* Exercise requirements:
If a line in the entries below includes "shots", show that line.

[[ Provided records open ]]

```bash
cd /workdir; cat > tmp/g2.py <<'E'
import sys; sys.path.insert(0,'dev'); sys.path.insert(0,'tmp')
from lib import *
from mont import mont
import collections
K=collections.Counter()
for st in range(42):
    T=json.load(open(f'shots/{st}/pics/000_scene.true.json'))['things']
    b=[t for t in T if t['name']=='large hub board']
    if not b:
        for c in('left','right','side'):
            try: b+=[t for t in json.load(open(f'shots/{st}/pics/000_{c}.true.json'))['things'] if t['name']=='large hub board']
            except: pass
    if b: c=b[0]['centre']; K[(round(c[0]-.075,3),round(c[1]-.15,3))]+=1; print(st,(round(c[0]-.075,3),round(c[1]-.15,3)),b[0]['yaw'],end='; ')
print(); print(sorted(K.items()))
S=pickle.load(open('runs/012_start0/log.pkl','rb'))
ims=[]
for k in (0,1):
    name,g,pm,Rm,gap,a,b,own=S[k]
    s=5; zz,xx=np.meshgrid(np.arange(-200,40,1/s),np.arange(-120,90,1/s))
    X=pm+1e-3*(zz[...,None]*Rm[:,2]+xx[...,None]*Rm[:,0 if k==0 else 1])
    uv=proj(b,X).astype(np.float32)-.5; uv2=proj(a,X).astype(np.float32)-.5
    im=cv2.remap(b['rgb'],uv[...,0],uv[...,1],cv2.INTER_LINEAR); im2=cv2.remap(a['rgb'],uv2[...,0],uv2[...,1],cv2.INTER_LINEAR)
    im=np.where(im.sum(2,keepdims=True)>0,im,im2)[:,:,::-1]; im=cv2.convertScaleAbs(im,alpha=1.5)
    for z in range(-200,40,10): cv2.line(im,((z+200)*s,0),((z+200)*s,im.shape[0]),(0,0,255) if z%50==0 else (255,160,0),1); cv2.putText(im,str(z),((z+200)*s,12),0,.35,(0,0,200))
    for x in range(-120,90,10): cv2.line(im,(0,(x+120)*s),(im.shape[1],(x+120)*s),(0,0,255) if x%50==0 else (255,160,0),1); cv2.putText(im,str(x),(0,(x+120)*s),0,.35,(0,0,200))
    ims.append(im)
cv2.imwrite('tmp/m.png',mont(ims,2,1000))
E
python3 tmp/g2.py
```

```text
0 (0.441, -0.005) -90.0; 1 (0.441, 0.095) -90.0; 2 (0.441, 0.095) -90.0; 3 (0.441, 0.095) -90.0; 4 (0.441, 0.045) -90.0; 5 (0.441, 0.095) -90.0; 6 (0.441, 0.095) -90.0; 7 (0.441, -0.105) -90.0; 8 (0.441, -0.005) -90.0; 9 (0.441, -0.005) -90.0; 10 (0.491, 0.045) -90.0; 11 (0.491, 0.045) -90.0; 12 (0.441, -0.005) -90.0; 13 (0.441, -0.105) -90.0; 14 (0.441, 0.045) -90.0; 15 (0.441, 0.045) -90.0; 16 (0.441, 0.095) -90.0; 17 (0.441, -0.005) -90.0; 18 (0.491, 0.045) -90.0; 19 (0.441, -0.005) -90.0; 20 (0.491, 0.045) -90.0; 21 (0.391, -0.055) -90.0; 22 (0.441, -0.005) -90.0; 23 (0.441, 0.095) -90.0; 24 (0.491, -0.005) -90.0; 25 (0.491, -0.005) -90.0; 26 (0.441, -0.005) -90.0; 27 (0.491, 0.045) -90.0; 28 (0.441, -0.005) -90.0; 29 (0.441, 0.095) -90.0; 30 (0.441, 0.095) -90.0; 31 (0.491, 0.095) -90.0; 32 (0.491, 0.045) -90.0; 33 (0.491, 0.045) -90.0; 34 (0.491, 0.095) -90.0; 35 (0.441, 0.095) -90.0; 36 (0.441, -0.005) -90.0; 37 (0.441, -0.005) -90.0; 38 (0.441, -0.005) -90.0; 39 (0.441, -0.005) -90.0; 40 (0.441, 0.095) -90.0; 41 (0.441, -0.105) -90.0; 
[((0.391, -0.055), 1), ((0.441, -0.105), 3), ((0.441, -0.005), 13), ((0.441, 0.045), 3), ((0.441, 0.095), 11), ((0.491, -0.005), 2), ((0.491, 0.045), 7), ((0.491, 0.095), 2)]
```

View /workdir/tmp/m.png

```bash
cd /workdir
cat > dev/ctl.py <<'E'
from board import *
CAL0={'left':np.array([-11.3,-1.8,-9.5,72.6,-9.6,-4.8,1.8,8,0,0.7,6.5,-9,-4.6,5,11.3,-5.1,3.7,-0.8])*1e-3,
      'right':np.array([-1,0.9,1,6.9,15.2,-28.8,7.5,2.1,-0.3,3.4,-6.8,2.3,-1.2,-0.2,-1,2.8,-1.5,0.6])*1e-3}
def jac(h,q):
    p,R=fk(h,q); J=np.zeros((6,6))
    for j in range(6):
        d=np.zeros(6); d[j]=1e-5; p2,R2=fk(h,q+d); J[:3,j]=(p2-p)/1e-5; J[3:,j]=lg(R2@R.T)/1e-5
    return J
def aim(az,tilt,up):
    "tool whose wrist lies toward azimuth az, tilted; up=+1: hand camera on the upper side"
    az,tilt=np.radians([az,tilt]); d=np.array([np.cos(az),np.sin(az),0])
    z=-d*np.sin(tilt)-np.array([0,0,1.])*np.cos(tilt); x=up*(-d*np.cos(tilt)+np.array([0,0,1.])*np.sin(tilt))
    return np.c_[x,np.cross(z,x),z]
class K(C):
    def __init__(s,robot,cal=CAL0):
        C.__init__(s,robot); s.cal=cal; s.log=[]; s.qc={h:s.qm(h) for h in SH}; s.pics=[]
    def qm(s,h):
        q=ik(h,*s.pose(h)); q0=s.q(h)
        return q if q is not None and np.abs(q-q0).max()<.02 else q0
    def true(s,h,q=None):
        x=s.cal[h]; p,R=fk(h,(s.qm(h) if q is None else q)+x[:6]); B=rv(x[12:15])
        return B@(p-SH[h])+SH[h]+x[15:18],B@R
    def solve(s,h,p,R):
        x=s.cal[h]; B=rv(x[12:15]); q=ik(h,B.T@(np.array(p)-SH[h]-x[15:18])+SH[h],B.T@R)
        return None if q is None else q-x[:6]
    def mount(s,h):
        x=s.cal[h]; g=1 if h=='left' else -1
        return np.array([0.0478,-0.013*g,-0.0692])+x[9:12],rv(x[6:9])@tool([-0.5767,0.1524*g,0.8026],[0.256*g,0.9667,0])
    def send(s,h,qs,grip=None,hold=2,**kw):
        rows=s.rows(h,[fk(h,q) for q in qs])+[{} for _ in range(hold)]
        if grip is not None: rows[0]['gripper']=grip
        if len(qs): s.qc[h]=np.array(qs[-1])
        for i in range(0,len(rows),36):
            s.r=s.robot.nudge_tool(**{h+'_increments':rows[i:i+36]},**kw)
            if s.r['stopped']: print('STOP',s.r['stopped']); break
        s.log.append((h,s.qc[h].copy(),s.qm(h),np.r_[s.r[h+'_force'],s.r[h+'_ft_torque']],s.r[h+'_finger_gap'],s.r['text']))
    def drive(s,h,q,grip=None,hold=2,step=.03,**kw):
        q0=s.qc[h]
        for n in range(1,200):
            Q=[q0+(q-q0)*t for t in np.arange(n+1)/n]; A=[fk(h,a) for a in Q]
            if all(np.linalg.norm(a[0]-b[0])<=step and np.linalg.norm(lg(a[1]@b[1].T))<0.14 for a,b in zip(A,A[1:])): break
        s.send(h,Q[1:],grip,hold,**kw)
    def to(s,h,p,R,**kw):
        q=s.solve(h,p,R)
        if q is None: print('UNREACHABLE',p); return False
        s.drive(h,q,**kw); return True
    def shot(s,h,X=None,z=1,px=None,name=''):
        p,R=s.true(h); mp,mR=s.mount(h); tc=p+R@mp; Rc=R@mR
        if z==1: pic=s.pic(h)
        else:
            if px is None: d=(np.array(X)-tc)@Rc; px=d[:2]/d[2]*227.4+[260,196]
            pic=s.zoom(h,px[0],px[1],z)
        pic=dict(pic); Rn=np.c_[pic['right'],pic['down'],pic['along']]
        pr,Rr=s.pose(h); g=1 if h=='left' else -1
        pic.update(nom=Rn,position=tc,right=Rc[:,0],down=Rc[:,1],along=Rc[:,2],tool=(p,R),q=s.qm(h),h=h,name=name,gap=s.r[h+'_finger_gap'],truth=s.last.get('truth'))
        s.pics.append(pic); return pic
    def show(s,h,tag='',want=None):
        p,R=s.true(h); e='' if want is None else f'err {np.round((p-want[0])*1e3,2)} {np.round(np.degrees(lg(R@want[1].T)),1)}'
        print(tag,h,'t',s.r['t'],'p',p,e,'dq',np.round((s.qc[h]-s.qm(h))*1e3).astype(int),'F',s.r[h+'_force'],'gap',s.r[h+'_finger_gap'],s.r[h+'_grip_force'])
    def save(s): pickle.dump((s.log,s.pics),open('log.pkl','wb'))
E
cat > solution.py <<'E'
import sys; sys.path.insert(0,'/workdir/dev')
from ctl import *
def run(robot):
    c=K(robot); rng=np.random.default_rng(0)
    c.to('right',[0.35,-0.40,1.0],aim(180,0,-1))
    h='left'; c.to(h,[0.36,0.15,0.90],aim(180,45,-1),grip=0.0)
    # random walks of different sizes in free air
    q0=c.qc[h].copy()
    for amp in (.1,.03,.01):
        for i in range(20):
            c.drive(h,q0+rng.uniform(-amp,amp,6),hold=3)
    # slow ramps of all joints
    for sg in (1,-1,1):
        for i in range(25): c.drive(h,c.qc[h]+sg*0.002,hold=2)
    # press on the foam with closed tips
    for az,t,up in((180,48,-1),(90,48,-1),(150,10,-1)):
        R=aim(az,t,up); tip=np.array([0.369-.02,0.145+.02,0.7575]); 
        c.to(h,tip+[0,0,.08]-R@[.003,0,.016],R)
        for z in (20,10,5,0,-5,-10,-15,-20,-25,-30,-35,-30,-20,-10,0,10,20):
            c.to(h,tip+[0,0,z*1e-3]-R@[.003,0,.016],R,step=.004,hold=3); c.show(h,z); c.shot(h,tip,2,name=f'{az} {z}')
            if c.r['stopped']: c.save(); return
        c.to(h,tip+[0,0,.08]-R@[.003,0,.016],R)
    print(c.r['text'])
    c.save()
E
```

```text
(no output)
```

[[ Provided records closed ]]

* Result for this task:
    T=json.load(open(f'shots/{st}/pics/000_scene.true.json'))['things']
            try: b+=[t for t in json.load(open(f'shots/{st}/pics/000_{c}.true.json'))['things'] if t['name']=='large hub board']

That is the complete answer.